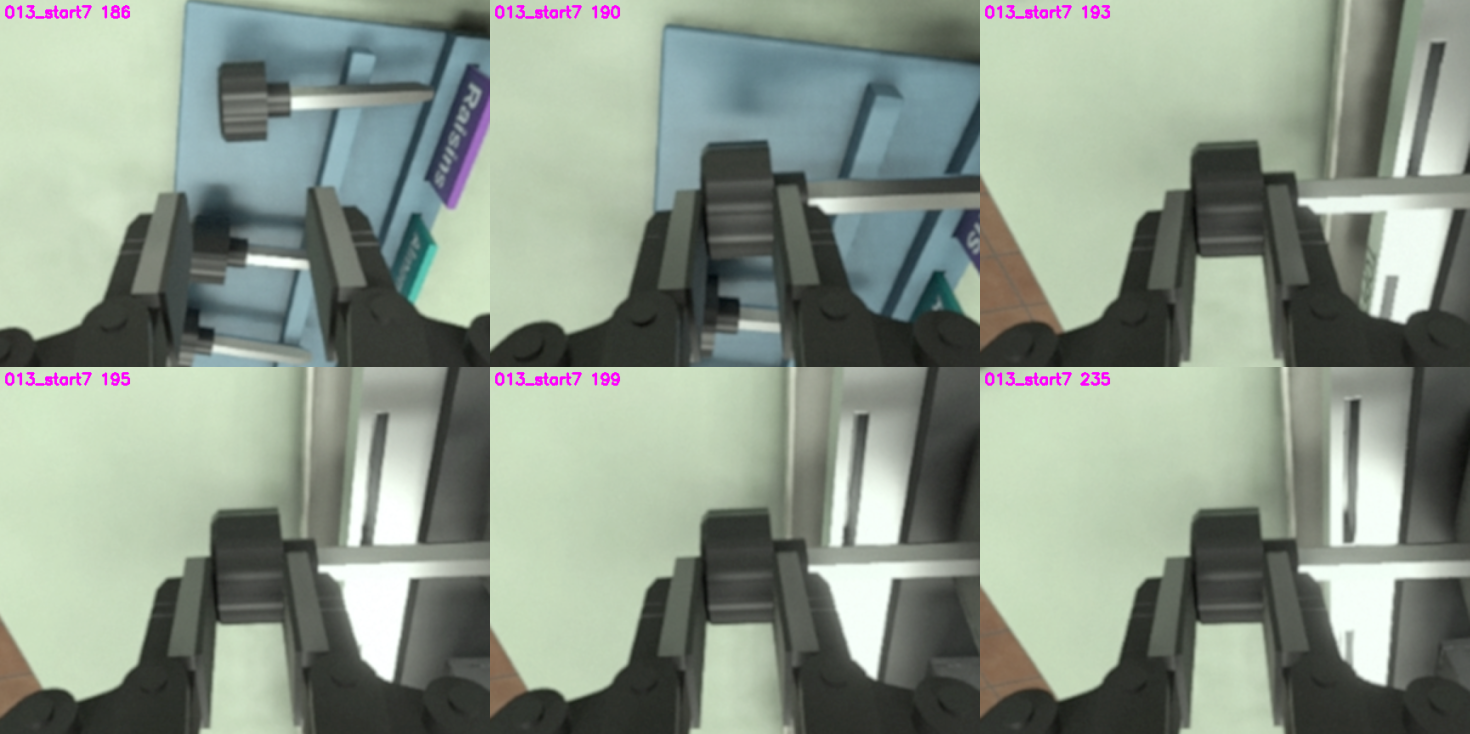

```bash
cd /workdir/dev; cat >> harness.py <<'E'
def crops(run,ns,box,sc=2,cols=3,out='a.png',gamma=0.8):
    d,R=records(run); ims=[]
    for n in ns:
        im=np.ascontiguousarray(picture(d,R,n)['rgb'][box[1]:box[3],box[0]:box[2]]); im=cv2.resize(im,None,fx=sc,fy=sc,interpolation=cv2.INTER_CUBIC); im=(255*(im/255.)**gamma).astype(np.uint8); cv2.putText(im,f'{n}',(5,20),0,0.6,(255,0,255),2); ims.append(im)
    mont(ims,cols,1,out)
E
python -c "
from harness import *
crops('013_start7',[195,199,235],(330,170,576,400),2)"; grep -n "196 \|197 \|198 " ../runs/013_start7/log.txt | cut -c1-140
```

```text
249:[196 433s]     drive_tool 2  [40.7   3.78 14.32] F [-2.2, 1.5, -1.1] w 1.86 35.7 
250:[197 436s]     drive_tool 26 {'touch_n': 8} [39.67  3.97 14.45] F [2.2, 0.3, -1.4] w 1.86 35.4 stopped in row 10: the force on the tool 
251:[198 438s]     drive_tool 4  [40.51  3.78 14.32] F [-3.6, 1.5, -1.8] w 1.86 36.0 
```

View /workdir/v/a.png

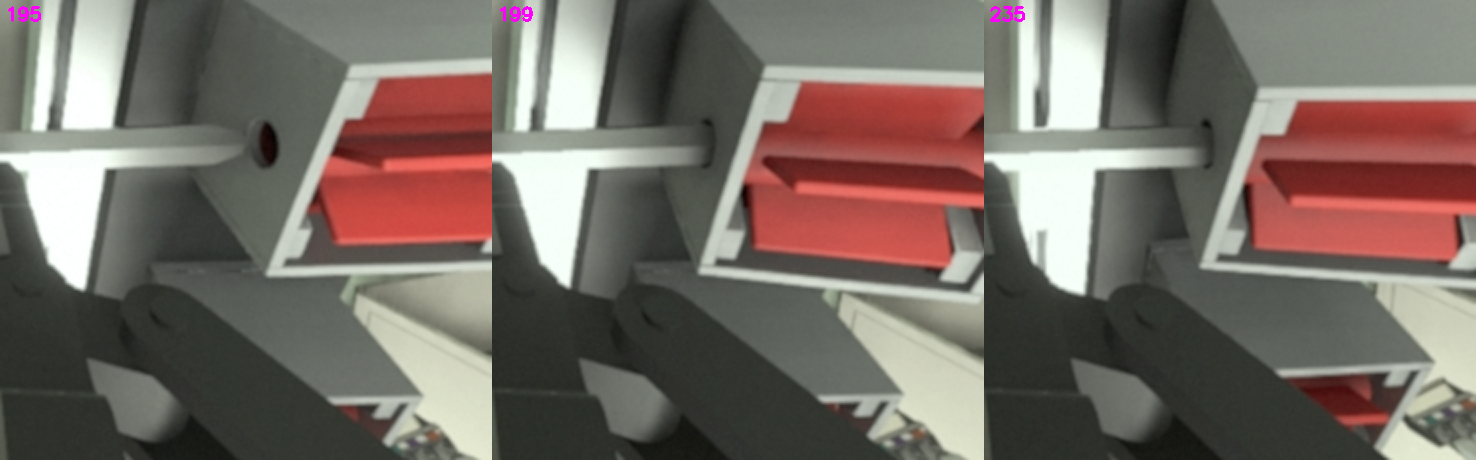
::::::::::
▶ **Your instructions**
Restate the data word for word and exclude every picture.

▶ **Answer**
```bash
cd /workdir/dev; cat >> harness.py <<'E'
def crops(run,ns,box,sc=2,cols=3,out='a.png',gamma=0.8):
    d,R=records(run); ims=[]
    for n in ns:
        im=np.ascontiguousarray(picture(d,R,n)['rgb'][box[1]:box[3],box[0]:box[2]]); im=cv2.resize(im,None,fx=sc,fy=sc,interpolation=cv2.INTER_CUBIC); im=(255*(im/255.)**gamma).astype(np.uint8); cv2.putText(im,f'{n}',(5,20),0,0.6,(255,0,255),2); ims.append(im)
    mont(ims,cols,1,out)
E
python -c "
from harness import *
crops('013_start7',[195,199,235],(330,170,576,400),2)"; grep -n "196 \|197 \|198 " ../runs/013_start7/log.txt | cut -c1-140
```

```text
249:[196 433s]     drive_tool 2  [40.7   3.78 14.32] F [-2.2, 1.5, -1.1] w 1.86 35.7 
250:[197 436s]     drive_tool 26 {'touch_n': 8} [39.67  3.97 14.45] F [2.2, 0.3, -1.4] w 1.86 35.4 stopped in row 10: the force on the tool 
251:[198 438s]     drive_tool 4  [40.51  3.78 14.32] F [-3.6, 1.5, -1.8] w 1.86 36.0 
```

View /workdir/v/a.png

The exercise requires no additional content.